The point is that if the devil has the ability to oppress man, and Jesus has the ability to heal them, then Jesus has power over the afflicter of man, meaning the devil. This now ties the thought of Jesus’ baptism into His anointing. At the time Jesus was baptized, it said in Luke –
“When all the people were baptized, it came to pass that Jesus also was baptized; and while He prayed, the heaven was opened. 22 And the Holy Spirit descended in bodily form like a dove upon Him, and a voice came from heaven which said, ‘You are My beloved Son; in You I am well pleased.’” Luke 3:21, 22
After that was recorded, the genealogy of Jesus, going all the way back to Adam, and then to God who created Adam, was given. Thus, it was a confirming note that this Person was to be the One to restore what was lost through the devil’s cunning, but who was promised at that time (see Genesis 3:15). Immediately following that, in Luke 4, the account of the devil tempting Christ was given as is recorded in Luke 4:1-13.

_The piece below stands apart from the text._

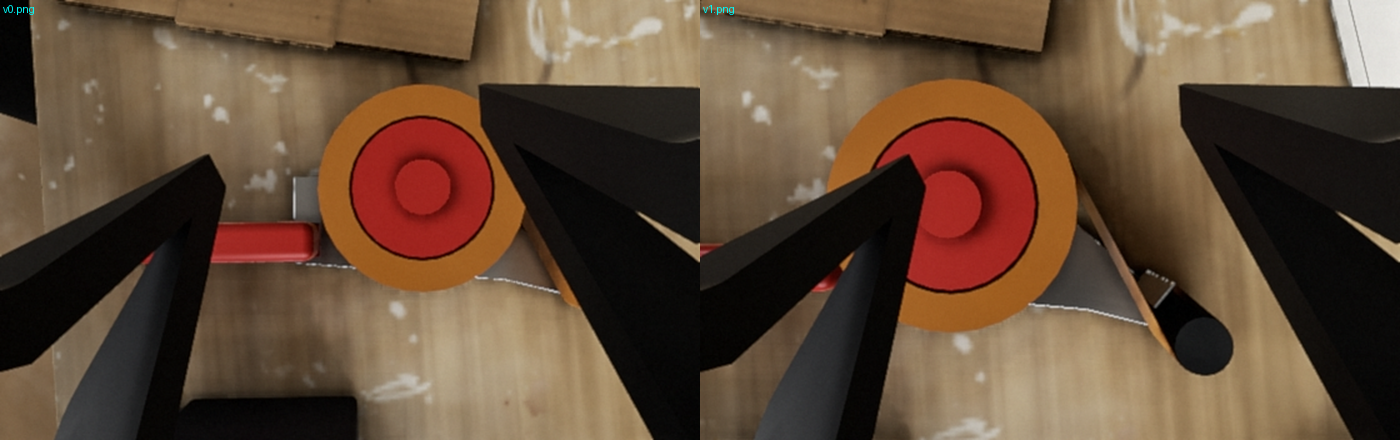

The devil could not defeat the resolve of Christ Jesus the way he had done to Adam. Christ had gained mastery over the devil and was thus able to heal those oppressed by the devil, as Peter next notes, “for God was with Him.” This is exactly what is recorded by Luke –
“Then Jesus, being filled with the Holy Spirit, returned from the Jordan and was led by the Spirit into the wilderness, 2 being tempted for forty days by the devil.” Luke 4:1, 2
God’s Holy Spirit filled Jesus, demonstrating God’s approval of Him and His being with Him. Peter is clearly revealing the interactions of the Godhead in his presentation of who Jesus is.
Life application: The power that man needs to be free is found in Jesus. The devil already has authority over all people as is stated in Scripture. But Jesus overcame the devil, defeating Him for any and all who will simply come to Him by faith. It was in violating God’s law that the devil gained authority over man. The introduction of the Law of Moses highlights this fact. But in Christ’s fulfillment of the law, a New Covenant was introduced.
In this New Covenant, there is freedom from the imputation of sin (2 Corinthians 5:19) and the bestowal of God’s grace upon us. The Bible gives only two positions for the state of man, we are born under the authority of the devil, and we stand condemned. It is our default position. Jesus offers humanity to receive what He has done and move back to God through Him. Once that occurs, it becomes man’s new default position.
As sin is no longer imputed to those who are in Christ, the default position is set forever. The devil can never again break the bonds between God and man. This is the marvelous offer of peace and reconciliation that God presents to man. Be sure to accept this offer and then share what has occurred in you with others. Be reconciled to God through Jesus Christ our Lord today.
Lord God, thank You for Jesus. In Him, there is hope. In Him, there is reconciliation. And, in Him, there is peace and fellowship with You once again. May we never take lightly the wonderful thing You have done in the sending of Jesus. Hallelujah for Jesus Christ our Lord. Amen.